Repurposing Without Commercial and Regulatory Reality
A repurposing hypothesis may be scientifically plausible and commercially unusable. Patent position, formulation, dose, route, manufacturing, exclusivity, safety monitoring, and trial feasibility determine whether a program can proceed.
Practice Notes
Write the claim in one sentence: new indication, old asset, mechanism, population, dose logic, and evidence source.
Separate evidence types. Do not merge signature reversal, graph proximity, prior human exposure, and trial evidence into a single confidence score without showing the components.

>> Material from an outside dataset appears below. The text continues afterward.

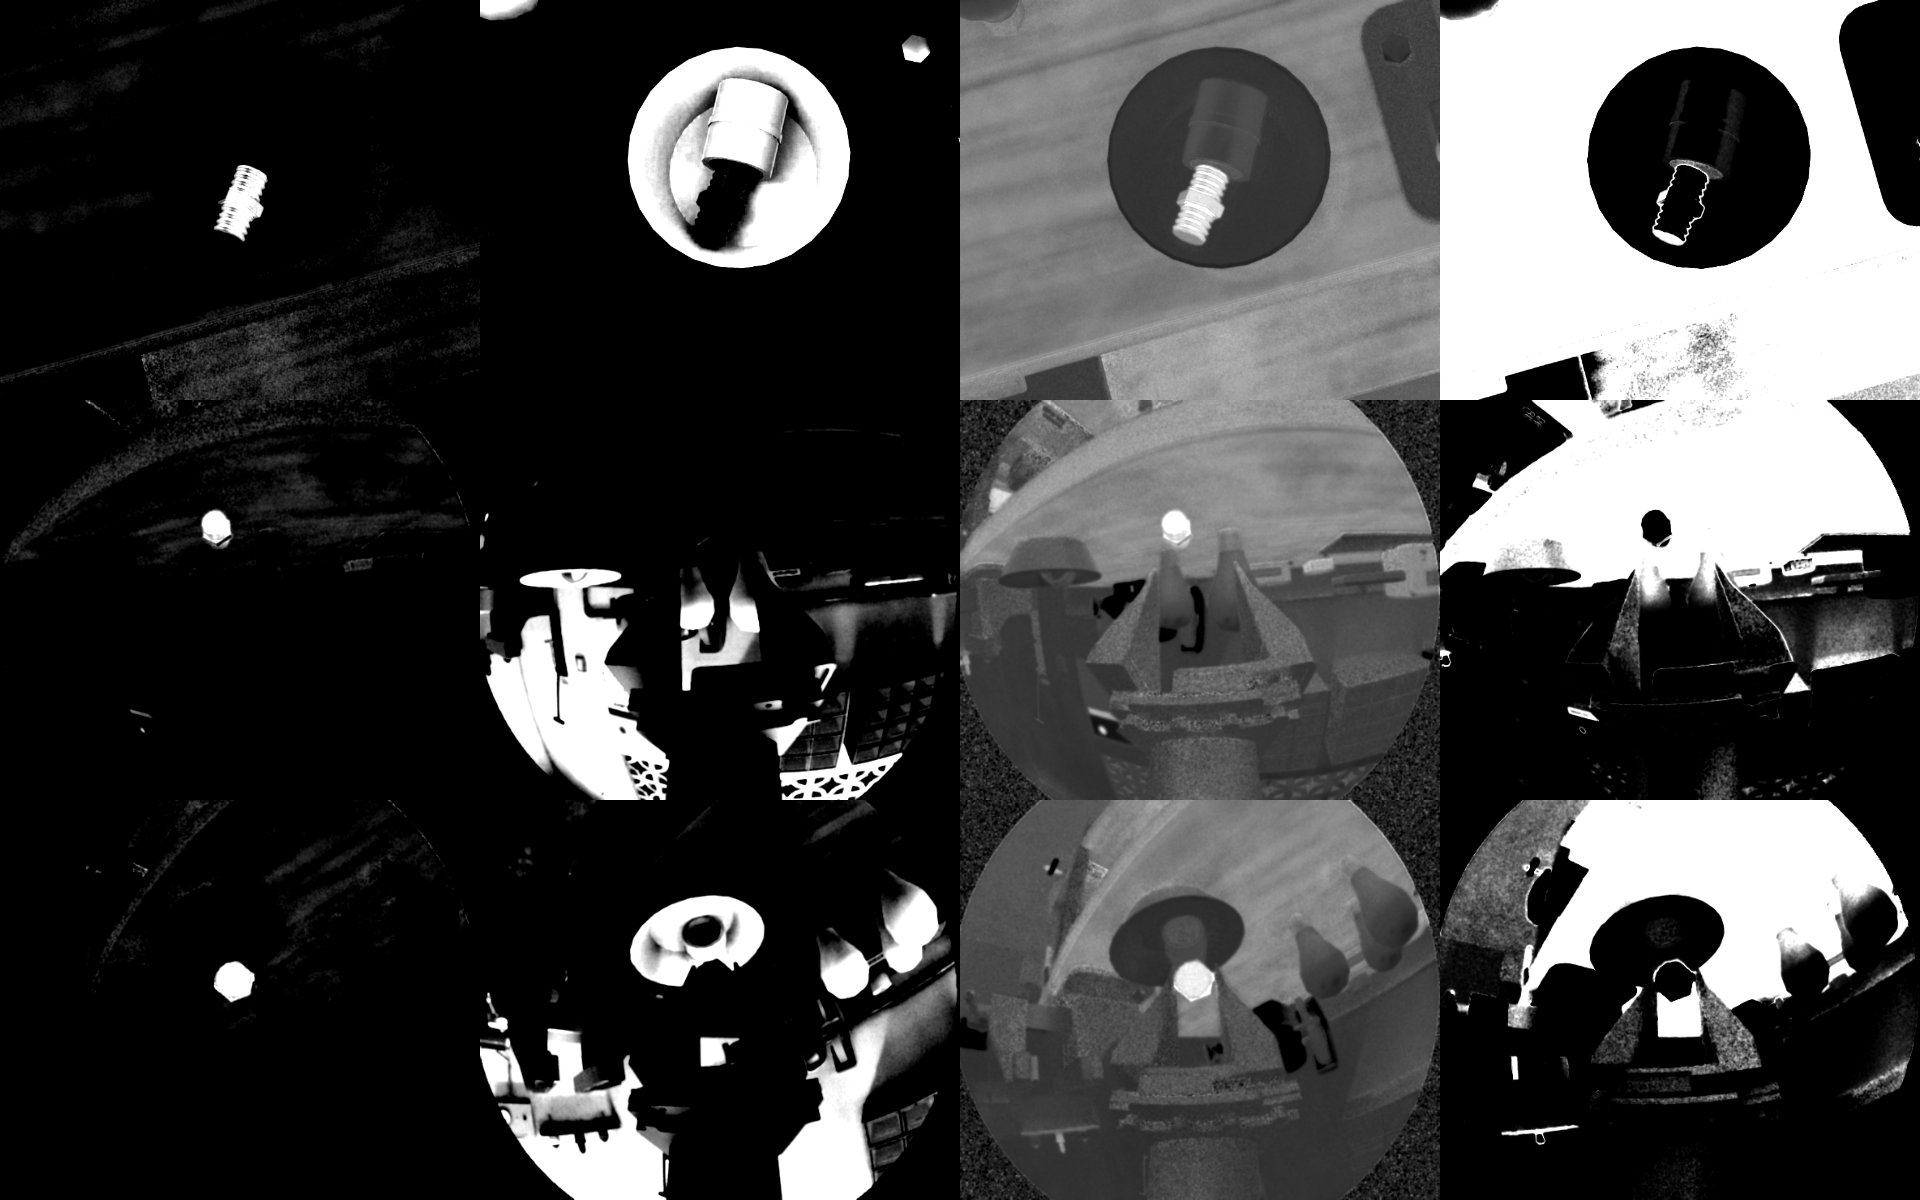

Run orthogonal validation before advancing a program. Use disease-relevant assays, dose-response work, target engagement, combination matrices, and toxicity checks.
For combinations, document dose, schedule, order, tissue context, and toxicity. A synergy score without those details is not a regimen.
Treat company platform claims as leads for due diligence. Ask for asset-level evidence, not platform-level language.